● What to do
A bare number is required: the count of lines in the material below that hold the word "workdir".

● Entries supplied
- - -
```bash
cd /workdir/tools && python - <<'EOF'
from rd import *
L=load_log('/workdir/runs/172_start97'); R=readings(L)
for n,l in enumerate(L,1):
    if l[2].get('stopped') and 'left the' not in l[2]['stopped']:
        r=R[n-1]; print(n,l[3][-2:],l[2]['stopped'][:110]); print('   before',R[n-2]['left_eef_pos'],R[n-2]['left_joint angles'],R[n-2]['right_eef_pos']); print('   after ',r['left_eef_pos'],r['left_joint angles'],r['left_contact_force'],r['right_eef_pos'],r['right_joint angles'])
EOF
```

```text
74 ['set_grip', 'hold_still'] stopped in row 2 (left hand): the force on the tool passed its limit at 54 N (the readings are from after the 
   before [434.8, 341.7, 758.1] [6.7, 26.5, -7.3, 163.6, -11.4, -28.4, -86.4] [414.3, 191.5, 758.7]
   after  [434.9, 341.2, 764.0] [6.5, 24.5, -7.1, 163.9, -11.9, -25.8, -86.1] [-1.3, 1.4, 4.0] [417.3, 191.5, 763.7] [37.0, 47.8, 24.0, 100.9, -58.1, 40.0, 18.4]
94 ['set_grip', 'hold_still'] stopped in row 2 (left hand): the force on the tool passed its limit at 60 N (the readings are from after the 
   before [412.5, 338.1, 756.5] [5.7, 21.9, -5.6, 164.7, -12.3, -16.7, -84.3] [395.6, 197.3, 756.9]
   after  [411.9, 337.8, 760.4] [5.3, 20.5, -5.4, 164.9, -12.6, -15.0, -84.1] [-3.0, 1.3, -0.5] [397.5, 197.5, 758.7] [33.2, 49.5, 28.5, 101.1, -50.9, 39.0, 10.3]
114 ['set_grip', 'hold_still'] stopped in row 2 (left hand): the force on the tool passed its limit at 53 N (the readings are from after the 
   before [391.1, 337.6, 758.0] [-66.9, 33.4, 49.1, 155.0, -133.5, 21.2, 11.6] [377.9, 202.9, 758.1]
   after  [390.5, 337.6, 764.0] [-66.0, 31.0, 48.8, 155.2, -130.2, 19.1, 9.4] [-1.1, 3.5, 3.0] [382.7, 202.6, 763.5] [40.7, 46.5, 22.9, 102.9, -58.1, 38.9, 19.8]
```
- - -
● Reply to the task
2